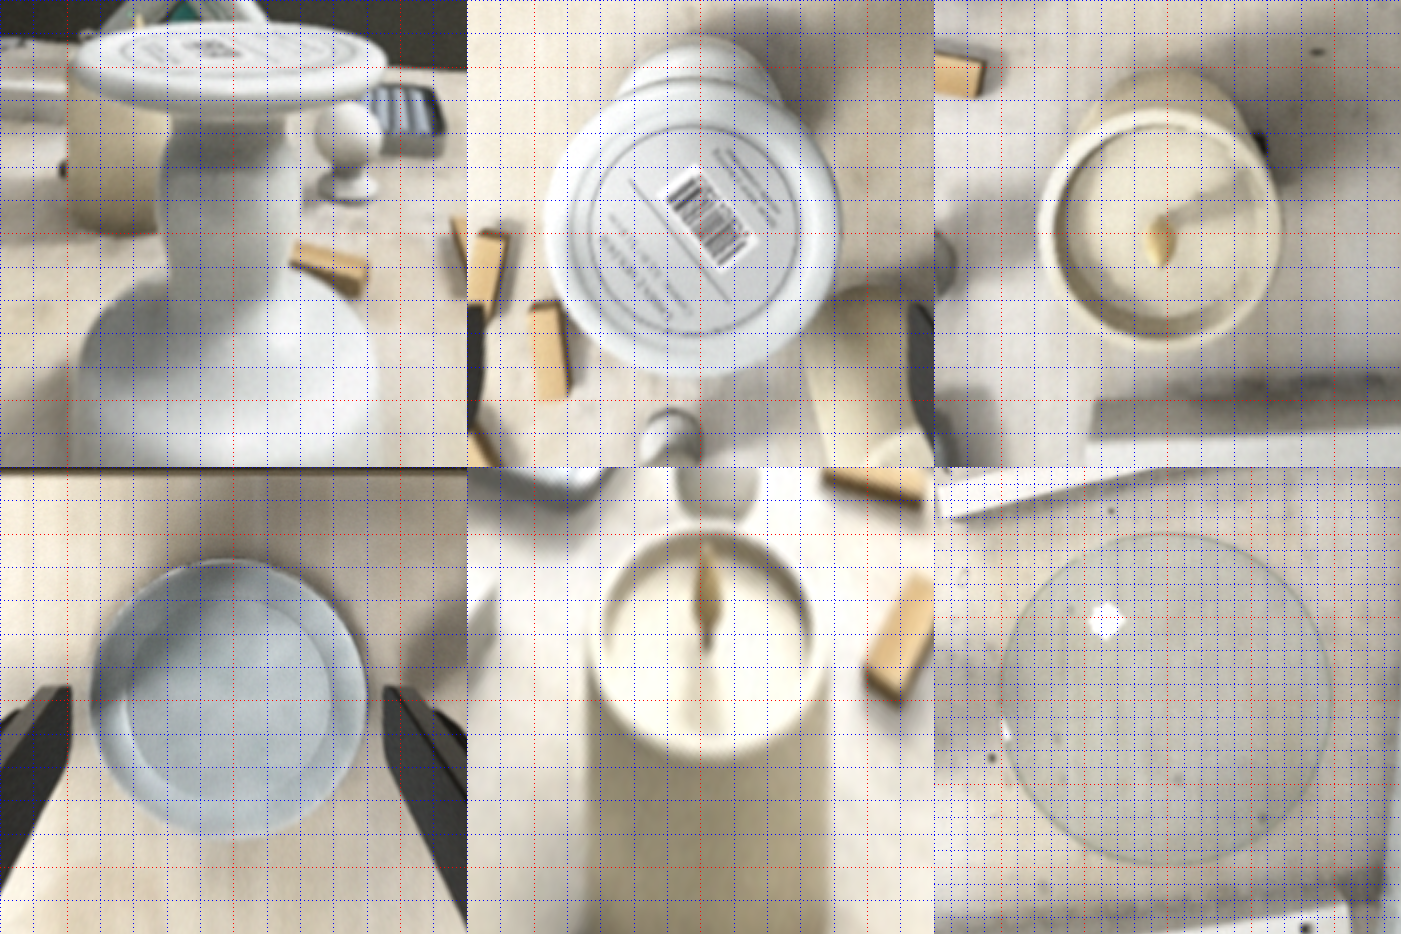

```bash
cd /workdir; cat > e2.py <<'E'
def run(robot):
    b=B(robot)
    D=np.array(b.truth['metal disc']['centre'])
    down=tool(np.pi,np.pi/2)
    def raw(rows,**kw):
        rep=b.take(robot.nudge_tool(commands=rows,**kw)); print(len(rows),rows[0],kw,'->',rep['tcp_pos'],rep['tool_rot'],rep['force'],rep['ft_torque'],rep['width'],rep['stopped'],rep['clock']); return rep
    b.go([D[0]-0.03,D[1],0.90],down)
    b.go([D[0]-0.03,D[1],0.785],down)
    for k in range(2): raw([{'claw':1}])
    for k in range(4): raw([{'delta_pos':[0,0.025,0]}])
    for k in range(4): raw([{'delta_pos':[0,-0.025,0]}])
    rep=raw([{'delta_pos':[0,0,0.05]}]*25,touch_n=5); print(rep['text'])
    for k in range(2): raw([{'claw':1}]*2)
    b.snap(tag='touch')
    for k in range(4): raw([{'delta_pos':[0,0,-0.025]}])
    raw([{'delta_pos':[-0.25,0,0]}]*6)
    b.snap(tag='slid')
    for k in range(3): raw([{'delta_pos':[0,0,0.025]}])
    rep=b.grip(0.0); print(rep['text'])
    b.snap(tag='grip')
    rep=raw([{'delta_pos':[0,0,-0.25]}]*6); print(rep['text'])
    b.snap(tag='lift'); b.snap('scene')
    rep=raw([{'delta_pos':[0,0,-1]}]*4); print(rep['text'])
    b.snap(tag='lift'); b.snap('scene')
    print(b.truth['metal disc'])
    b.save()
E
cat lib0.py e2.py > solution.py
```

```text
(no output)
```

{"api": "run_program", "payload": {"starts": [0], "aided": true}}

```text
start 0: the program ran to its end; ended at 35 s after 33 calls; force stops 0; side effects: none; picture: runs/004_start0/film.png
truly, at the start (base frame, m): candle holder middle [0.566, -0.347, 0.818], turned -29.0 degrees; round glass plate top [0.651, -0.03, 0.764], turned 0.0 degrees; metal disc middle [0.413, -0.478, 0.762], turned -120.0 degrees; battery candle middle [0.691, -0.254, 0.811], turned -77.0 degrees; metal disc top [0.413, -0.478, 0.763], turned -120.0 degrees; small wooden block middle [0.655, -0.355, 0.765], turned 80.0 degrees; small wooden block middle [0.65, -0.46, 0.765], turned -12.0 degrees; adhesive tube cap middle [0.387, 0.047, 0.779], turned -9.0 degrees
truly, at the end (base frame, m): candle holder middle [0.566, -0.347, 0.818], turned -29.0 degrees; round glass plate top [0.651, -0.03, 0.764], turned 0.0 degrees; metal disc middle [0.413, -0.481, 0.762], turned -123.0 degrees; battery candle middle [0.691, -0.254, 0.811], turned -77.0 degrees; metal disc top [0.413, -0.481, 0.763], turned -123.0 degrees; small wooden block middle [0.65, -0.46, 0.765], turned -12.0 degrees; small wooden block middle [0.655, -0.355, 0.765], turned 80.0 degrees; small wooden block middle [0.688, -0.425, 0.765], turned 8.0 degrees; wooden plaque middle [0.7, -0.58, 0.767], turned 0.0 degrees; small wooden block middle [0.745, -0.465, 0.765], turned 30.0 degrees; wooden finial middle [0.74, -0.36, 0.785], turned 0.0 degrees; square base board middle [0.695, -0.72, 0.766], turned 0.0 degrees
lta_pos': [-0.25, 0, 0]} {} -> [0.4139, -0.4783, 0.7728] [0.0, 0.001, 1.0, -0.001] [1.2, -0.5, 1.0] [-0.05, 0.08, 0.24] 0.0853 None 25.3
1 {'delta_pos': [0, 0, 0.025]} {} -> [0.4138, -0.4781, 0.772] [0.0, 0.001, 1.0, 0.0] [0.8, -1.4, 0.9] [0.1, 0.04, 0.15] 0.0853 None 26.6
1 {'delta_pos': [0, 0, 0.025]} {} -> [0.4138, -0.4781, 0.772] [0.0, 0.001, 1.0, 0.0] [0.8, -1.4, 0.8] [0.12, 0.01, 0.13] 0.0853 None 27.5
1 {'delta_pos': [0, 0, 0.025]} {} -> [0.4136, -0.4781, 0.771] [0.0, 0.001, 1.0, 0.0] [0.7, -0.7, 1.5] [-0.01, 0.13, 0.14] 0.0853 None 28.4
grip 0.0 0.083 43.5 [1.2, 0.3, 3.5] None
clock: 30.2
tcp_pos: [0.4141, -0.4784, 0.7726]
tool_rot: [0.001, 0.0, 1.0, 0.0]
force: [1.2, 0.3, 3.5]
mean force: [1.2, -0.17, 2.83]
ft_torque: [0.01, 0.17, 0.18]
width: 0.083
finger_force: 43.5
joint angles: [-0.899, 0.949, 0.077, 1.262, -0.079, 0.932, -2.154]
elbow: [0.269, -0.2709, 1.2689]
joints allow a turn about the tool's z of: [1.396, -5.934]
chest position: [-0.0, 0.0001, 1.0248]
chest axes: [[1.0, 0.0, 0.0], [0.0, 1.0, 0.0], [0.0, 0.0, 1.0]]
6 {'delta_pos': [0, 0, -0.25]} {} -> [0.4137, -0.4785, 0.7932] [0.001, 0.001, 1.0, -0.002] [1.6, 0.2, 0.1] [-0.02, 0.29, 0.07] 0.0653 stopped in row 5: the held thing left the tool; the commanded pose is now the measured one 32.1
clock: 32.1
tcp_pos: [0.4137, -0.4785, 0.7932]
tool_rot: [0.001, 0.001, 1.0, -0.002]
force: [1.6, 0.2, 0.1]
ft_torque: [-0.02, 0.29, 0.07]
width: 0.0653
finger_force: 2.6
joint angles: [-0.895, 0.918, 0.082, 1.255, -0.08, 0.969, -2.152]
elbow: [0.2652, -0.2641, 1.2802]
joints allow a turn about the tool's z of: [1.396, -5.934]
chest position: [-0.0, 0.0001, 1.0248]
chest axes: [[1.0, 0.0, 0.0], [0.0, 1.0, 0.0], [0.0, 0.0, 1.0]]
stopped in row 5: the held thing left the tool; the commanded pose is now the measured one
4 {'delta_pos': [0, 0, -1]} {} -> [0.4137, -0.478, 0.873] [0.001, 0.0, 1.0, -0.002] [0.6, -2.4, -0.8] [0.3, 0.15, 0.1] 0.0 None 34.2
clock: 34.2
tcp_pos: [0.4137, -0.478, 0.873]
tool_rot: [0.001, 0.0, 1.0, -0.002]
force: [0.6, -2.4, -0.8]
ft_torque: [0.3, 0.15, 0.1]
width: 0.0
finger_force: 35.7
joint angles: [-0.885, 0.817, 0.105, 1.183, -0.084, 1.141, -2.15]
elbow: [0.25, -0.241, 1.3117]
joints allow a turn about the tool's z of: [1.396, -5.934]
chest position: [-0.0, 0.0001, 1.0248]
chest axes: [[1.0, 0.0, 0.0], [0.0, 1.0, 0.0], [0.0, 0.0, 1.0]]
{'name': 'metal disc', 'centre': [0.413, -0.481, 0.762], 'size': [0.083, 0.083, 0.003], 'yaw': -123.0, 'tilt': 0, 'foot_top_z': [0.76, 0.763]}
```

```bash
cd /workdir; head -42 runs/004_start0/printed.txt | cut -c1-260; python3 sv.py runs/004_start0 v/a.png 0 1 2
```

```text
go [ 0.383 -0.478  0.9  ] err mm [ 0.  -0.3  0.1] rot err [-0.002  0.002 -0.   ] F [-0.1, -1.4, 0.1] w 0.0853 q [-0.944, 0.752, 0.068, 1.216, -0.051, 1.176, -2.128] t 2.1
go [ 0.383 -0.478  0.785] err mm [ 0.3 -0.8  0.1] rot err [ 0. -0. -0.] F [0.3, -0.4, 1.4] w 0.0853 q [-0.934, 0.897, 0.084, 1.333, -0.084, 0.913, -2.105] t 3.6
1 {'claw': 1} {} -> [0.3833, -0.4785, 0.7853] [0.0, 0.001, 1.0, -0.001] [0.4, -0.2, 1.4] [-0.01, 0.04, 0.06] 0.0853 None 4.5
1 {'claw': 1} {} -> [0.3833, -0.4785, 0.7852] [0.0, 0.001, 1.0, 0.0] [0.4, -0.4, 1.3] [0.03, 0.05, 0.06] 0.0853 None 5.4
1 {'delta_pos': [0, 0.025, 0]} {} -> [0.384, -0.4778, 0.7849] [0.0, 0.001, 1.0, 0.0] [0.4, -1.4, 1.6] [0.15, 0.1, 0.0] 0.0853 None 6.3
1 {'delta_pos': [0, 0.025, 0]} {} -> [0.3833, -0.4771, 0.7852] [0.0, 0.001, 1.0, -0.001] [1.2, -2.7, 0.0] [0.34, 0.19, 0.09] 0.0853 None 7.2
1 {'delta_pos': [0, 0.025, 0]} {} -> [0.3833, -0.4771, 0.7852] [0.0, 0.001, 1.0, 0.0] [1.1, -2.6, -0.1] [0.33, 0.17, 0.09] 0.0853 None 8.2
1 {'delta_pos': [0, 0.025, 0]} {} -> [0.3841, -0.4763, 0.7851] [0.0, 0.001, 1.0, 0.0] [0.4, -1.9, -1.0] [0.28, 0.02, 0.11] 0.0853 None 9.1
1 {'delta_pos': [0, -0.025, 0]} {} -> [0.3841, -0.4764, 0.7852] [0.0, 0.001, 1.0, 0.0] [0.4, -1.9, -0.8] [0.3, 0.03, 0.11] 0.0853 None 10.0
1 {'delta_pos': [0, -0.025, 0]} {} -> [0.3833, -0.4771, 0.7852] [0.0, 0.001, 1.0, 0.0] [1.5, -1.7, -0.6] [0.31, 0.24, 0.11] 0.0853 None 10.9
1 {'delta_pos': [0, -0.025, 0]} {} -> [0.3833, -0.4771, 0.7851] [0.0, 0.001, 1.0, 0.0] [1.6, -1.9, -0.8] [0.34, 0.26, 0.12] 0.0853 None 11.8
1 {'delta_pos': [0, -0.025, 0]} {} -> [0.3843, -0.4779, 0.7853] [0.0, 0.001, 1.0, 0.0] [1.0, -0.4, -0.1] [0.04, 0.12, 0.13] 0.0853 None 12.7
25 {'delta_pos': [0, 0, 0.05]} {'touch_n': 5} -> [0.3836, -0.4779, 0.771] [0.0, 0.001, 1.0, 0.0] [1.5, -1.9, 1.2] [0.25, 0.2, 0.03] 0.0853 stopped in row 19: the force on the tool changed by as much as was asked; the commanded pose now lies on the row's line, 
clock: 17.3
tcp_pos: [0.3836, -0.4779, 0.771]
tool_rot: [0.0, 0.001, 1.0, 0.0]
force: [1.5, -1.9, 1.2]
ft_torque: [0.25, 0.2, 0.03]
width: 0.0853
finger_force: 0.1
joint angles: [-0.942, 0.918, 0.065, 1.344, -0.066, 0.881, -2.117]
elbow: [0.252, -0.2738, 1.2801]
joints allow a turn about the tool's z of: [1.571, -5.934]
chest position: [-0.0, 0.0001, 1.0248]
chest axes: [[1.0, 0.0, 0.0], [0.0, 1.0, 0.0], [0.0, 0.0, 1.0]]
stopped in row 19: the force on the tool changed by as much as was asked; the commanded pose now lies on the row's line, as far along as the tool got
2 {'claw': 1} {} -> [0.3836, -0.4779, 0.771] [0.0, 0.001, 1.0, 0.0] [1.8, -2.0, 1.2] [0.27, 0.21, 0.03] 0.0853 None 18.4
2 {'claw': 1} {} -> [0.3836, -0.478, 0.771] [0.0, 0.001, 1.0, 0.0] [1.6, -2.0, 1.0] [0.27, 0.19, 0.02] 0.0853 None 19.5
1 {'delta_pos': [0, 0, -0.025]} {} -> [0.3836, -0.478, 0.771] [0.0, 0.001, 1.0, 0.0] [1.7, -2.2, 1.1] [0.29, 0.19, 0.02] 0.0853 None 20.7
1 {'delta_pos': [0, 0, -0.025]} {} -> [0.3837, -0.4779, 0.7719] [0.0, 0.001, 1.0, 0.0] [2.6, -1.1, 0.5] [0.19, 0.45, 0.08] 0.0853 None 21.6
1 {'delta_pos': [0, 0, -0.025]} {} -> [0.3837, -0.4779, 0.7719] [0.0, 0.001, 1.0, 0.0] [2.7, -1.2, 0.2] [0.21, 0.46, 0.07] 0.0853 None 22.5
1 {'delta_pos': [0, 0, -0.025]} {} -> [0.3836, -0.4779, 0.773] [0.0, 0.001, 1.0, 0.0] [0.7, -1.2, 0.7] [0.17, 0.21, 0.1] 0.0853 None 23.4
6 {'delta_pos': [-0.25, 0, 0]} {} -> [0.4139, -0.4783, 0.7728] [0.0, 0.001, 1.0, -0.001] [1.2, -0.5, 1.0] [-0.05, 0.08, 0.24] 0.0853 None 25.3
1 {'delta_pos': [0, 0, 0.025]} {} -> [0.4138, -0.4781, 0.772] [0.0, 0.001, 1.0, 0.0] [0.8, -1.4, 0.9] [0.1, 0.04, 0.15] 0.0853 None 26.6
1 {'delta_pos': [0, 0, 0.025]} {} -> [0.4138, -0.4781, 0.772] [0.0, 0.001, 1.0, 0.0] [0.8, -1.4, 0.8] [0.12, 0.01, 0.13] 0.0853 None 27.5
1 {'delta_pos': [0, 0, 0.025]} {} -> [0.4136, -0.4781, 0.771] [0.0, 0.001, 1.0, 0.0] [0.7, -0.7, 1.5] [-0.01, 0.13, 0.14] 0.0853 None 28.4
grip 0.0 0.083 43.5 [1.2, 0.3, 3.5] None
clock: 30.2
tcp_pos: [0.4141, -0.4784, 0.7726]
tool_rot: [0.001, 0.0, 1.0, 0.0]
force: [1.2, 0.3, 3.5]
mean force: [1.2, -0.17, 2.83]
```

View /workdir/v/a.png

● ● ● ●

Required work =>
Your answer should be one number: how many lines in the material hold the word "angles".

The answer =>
4